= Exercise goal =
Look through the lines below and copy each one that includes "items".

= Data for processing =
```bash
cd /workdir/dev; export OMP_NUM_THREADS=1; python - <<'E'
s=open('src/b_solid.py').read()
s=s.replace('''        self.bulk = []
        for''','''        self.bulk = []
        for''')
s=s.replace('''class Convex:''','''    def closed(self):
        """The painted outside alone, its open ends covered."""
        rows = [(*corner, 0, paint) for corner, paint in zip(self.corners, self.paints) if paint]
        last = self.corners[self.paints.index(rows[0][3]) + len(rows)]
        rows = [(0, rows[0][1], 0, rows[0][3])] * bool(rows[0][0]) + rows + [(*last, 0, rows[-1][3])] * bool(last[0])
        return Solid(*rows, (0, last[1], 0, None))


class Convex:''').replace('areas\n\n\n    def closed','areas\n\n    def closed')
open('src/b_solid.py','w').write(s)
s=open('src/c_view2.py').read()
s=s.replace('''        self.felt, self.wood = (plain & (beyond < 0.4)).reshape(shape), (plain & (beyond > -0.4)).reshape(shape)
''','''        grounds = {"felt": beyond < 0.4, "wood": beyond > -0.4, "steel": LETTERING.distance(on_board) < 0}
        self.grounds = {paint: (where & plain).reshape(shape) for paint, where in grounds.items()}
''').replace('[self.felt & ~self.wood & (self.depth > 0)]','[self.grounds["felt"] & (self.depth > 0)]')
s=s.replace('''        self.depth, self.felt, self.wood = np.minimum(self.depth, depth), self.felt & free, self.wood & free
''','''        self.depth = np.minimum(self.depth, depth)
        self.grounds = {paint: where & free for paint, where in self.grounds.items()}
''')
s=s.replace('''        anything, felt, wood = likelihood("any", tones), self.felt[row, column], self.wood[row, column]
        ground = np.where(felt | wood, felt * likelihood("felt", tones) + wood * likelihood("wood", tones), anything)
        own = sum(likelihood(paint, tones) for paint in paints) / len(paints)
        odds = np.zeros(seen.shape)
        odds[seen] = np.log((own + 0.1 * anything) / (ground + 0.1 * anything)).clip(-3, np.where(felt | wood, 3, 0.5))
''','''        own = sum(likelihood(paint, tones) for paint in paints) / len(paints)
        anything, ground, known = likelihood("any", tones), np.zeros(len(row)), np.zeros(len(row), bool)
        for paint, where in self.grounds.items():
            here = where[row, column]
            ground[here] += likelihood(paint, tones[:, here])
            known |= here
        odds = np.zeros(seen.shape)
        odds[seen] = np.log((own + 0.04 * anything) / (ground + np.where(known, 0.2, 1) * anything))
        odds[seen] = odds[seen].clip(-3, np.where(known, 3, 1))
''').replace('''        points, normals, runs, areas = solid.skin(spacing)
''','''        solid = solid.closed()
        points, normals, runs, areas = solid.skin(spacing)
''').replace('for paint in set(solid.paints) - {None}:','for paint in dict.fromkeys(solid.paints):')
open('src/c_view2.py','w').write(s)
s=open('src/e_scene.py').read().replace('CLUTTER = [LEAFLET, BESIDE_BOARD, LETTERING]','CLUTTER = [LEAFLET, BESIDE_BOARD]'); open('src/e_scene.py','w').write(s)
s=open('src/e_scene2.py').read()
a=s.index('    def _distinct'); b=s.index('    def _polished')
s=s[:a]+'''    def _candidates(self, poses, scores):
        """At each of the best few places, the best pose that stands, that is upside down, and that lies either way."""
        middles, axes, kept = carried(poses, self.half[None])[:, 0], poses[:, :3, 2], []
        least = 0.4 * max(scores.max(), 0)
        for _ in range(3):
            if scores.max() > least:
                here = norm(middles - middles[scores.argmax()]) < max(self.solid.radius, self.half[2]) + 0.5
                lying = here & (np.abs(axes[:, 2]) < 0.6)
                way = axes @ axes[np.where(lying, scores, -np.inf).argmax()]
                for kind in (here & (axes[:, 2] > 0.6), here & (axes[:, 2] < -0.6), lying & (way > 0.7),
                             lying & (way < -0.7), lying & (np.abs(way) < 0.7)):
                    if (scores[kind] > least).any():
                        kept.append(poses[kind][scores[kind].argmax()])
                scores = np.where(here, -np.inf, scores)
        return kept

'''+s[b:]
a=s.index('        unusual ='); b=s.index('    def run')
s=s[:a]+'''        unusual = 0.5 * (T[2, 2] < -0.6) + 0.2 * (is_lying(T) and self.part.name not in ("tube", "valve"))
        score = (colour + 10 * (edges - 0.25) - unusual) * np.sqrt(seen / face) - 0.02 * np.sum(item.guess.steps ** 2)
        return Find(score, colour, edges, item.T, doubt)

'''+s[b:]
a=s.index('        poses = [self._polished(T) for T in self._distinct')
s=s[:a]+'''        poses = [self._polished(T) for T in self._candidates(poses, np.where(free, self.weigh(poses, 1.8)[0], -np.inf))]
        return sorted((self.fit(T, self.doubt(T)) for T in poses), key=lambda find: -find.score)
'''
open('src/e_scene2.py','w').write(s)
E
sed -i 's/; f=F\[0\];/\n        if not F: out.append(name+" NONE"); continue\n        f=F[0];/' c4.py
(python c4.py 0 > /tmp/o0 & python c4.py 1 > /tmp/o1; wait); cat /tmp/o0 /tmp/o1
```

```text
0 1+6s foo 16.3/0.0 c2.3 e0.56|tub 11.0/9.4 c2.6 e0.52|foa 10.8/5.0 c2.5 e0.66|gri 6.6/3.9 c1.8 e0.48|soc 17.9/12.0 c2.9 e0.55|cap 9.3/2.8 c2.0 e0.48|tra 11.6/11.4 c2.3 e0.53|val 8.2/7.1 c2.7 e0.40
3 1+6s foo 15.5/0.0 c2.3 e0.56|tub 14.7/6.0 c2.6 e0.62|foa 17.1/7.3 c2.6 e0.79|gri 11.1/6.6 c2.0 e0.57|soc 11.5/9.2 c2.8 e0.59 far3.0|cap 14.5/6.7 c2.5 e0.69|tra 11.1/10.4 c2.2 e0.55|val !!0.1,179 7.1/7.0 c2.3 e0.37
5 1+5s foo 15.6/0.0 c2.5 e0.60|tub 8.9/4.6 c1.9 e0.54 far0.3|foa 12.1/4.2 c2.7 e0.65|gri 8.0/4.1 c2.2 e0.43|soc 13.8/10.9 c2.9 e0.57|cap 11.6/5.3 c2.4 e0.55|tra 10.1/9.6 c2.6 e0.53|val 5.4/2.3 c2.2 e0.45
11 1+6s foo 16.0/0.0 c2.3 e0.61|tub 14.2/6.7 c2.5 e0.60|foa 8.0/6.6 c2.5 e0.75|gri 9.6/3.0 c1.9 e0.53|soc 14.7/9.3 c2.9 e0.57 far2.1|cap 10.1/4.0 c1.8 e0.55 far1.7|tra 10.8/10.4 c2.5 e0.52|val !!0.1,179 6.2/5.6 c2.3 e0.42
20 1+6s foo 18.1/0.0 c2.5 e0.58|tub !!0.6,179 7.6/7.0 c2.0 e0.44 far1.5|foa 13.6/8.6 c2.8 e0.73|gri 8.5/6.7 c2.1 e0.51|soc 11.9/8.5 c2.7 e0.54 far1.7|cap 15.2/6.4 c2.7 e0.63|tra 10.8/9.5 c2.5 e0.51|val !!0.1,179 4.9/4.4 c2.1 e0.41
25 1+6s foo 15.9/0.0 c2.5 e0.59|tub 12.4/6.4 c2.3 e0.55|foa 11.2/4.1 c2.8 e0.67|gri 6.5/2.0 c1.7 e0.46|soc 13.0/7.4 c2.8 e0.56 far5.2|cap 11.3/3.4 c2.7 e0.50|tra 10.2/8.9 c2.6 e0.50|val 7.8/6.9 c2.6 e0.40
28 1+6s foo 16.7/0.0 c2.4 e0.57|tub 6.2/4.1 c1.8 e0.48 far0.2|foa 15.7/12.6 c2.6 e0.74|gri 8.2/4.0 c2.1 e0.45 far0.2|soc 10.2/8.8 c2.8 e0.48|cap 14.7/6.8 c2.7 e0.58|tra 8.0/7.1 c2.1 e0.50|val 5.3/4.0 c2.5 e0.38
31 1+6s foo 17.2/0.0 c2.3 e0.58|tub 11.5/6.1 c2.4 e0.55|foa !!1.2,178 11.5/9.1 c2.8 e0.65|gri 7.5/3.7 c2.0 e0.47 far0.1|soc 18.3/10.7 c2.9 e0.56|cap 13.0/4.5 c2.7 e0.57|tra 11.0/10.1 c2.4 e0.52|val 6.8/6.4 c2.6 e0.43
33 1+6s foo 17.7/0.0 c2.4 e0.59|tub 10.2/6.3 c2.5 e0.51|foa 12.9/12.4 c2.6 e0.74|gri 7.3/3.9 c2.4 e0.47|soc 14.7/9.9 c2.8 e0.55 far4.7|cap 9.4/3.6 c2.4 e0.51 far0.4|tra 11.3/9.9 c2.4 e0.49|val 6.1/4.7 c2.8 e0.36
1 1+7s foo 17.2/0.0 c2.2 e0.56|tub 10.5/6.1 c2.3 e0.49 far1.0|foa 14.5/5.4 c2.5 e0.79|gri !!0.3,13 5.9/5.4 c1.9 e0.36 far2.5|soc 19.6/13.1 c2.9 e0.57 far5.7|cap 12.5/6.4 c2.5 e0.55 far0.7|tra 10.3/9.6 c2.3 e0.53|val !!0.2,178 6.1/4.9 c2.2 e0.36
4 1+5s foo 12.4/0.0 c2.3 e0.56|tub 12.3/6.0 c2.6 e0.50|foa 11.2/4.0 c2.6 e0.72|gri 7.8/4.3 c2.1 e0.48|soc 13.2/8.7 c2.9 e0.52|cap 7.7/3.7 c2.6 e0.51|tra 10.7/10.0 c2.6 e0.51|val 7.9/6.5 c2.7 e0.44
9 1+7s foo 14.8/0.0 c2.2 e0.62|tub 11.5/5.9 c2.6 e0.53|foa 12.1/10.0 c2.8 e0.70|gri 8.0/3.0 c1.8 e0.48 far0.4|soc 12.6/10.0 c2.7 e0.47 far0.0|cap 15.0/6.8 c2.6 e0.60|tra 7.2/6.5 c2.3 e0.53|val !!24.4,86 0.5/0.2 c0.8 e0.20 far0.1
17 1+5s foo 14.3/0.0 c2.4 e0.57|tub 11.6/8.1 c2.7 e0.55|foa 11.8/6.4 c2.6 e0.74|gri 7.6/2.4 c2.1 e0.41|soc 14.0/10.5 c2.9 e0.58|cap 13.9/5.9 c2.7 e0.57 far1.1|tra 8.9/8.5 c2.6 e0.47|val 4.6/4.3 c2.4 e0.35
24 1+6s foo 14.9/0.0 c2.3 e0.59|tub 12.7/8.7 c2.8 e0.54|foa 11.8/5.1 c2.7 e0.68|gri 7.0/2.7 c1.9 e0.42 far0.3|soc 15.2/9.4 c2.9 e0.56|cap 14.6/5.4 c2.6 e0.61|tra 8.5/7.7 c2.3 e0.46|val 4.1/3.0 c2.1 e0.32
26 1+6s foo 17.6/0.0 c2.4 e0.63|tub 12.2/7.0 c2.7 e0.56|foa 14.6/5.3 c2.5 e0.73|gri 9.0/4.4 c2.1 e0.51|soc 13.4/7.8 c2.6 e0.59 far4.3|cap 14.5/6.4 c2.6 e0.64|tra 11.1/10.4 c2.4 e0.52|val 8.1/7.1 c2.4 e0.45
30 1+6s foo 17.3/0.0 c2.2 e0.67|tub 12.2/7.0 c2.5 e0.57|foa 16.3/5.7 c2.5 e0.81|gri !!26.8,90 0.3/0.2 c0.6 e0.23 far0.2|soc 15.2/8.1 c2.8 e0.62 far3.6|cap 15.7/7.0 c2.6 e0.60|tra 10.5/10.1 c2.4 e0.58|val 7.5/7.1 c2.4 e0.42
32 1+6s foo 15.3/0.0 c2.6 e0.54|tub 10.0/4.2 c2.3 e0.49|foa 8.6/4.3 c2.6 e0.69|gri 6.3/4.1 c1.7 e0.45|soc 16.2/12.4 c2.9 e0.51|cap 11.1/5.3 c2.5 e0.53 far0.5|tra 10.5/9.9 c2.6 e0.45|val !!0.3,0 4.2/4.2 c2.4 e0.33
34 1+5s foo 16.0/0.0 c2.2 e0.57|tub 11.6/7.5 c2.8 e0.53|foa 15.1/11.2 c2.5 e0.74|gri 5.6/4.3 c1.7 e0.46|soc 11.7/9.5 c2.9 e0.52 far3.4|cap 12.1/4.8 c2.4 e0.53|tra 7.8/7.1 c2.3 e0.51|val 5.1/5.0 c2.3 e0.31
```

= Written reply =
        self.grounds = {paint: (where & plain).reshape(shape) for paint, where in grounds.items()}
        self.grounds = {paint: where & free for paint, where in self.grounds.items()}
        for paint, where in self.grounds.items():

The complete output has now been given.